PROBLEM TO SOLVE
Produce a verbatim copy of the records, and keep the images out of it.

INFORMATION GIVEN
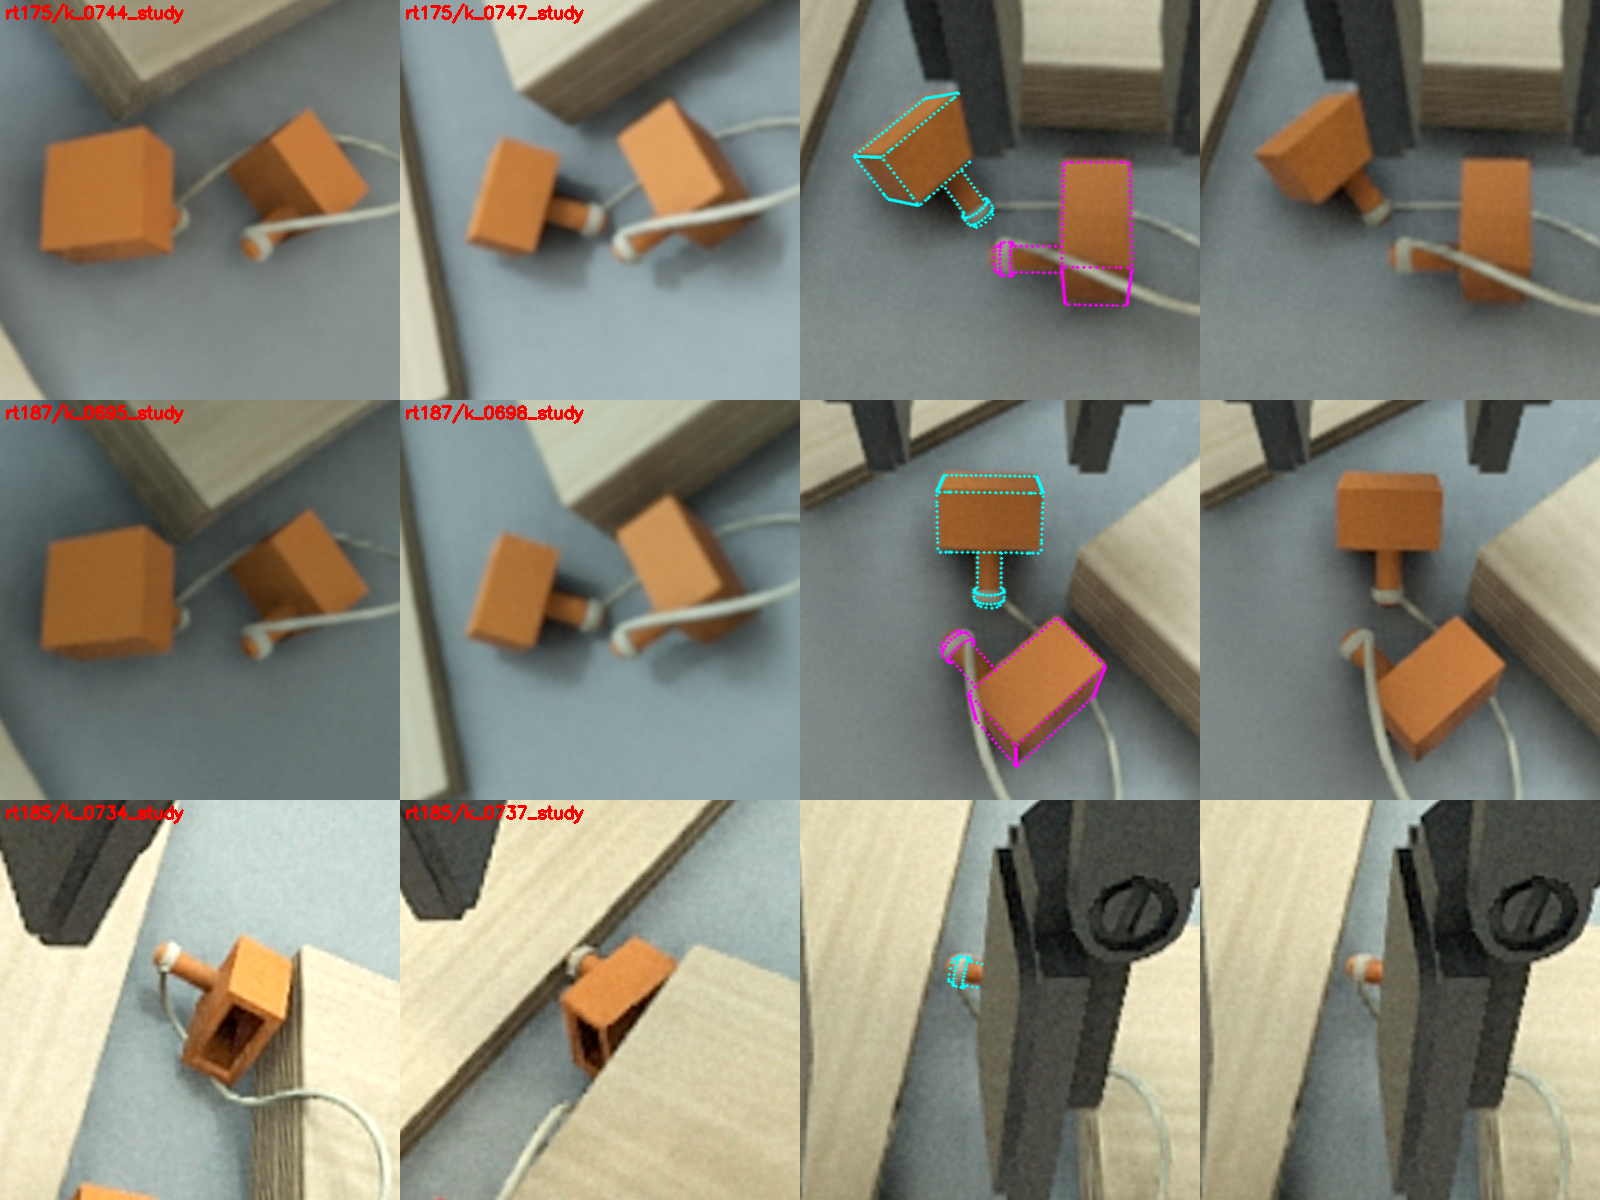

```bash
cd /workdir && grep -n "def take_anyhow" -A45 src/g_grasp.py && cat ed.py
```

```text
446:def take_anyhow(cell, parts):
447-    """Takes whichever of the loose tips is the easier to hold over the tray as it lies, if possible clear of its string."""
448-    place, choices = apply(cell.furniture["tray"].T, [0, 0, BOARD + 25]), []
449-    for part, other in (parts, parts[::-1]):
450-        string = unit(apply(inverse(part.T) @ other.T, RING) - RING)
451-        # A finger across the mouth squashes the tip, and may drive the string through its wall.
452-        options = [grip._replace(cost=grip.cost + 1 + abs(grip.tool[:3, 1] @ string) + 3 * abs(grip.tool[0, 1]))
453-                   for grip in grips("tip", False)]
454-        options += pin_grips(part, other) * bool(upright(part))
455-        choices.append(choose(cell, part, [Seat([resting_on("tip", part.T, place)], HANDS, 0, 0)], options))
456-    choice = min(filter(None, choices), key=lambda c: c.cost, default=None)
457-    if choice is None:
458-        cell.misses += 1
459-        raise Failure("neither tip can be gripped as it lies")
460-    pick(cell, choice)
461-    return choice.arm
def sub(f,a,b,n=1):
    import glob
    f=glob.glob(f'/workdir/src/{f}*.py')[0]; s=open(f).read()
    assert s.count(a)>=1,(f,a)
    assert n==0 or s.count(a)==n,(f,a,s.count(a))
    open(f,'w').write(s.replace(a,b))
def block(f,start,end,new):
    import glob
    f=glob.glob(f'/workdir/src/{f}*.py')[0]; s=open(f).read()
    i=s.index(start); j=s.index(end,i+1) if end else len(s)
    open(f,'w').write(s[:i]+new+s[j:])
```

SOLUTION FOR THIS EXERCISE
```bash
cd /workdir && grep -n "def take_anyhow" -A45 src/g_grasp.py && cat ed.py
```

```text
446:def take_anyhow(cell, parts):
447-    """Takes whichever of the loose tips is the easier to hold over the tray as it lies, if possible clear of its string."""
448-    place, choices = apply(cell.furniture["tray"].T, [0, 0, BOARD + 25]), []
449-    for part, other in (parts, parts[::-1]):
450-        string = unit(apply(inverse(part.T) @ other.T, RING) - RING)
451-        # A finger across the mouth squashes the tip, and may drive the string through its wall.
452-        options = [grip._replace(cost=grip.cost + 1 + abs(grip.tool[:3, 1] @ string) + 3 * abs(grip.tool[0, 1]))
453-                   for grip in grips("tip", False)]
454-        options += pin_grips(part, other) * bool(upright(part))
455-        choices.append(choose(cell, part, [Seat([resting_on("tip", part.T, place)], HANDS, 0, 0)], options))
456-    choice = min(filter(None, choices), key=lambda c: c.cost, default=None)
457-    if choice is None:
458-        cell.misses += 1
459-        raise Failure("neither tip can be gripped as it lies")
460-    pick(cell, choice)
461-    return choice.arm
def sub(f,a,b,n=1):
    import glob
    f=glob.glob(f'/workdir/src/{f}*.py')[0]; s=open(f).read()
    assert s.count(a)>=1,(f,a)
    assert n==0 or s.count(a)==n,(f,a,s.count(a))
    open(f,'w').write(s.replace(a,b))
def block(f,start,end,new):
    import glob
    f=glob.glob(f'/workdir/src/{f}*.py')[0]; s=open(f).read()
    i=s.index(start); j=s.index(end,i+1) if end else len(s)
    open(f,'w').write(s[:i]+new+s[j:])
```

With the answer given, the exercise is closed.